Training plan for multi-day ride


#1

Hello! I am looking for training tips/plans to prepare for a 3-day ride at the beginning of June. It is the Fight for Air Ride, 50 miles per day. Last year I trained for (and completed) my first-ever century ride and found plenty of training plans for that distance. Is there anything that should be added or done differently to be ready to tackle multiple days in a row?

I am in my late 40s and have done very little riding since Tour Du Zwift in January. I had stem cell injections for arthritis in my knees about 6 weeks ago and am just getting cleared to increase my intensity.

Any advice is appreciated!


#2

Hi @NUGirl! The plan for a 3 day event of that distance is similar to preparing for a century in some ways but I would recommend that you incorporate intensity workouts and back-to-back training days between now and then.

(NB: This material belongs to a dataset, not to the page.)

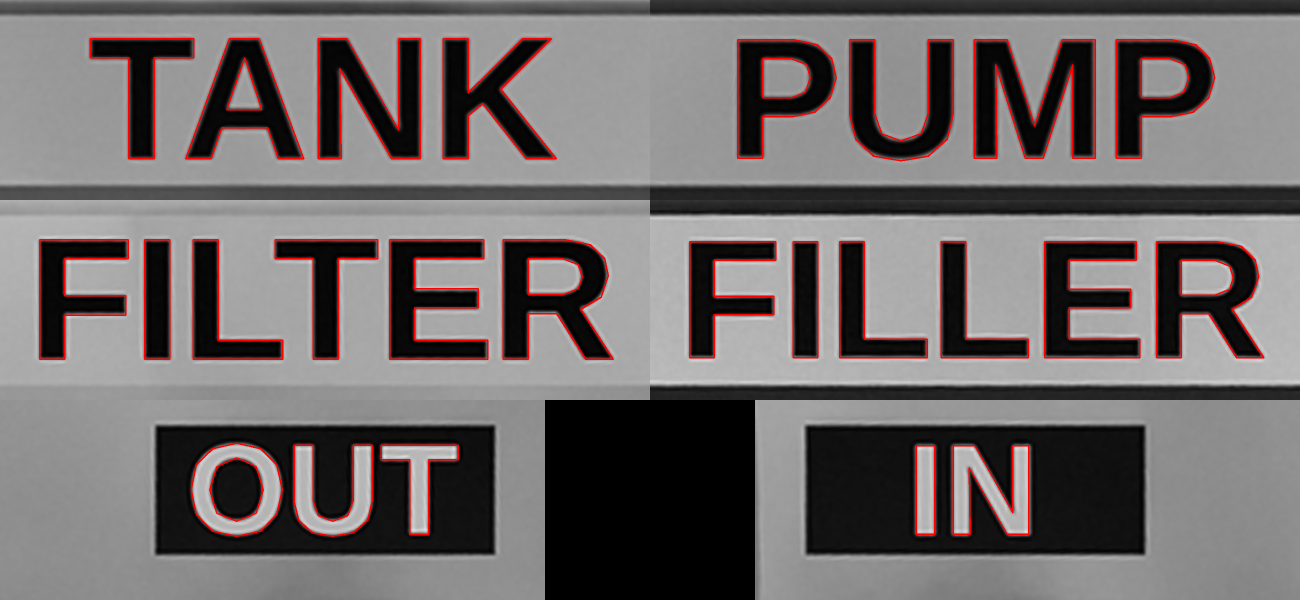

Careful when increasing intensity as your knee/tendons/ligaments get reacquainted with the hard work. You really only have about 6 weeks, so it will need to be a smart balance between increasing time, intensity and getting proper recovery.

Here are a few guidelines for your situation:

  • Combination of workouts and longer rides- for example, workouts indoors on the trainer during the week and build saddle time on the weekends.
  • Build slowly starting with 1-2 intensity workouts during the week, then Sat/Sun longer rides but easy for the first 2 weeks
  • See how you are feeling and if all is going well, do 2 intensity workouts in the week, one easy ride in between, then Sat/Sun longer rides, now incorporating a few efforts/intensity using the terrain/wind.
  • You will probably need a recovery week in week 3 or 4.
  • Easy week one week before the event- recovery- keep active on the bike by riding easy outside for one to two hours and doing one or two easy rides on the trainer (skills/openers/neuromuscular)
  • The combination of intensity and Sat/Sun rides prepare for the event- you won’t need to do the same distance back to back for 3 days to get ready.
  • Remember-- long rides serve as “dress rehearsals” for fueling (hydration/nutrition) so you can test and find what works best for you.
  • Ride in harsh conditions outside if you can- wind, rain, heat, etc if you might encounter those.

Hope this helps! And if you want a custom plan I am happy to help.

Good luck- let us know how it’s going.


#3

Following. I have a 7 day event in September.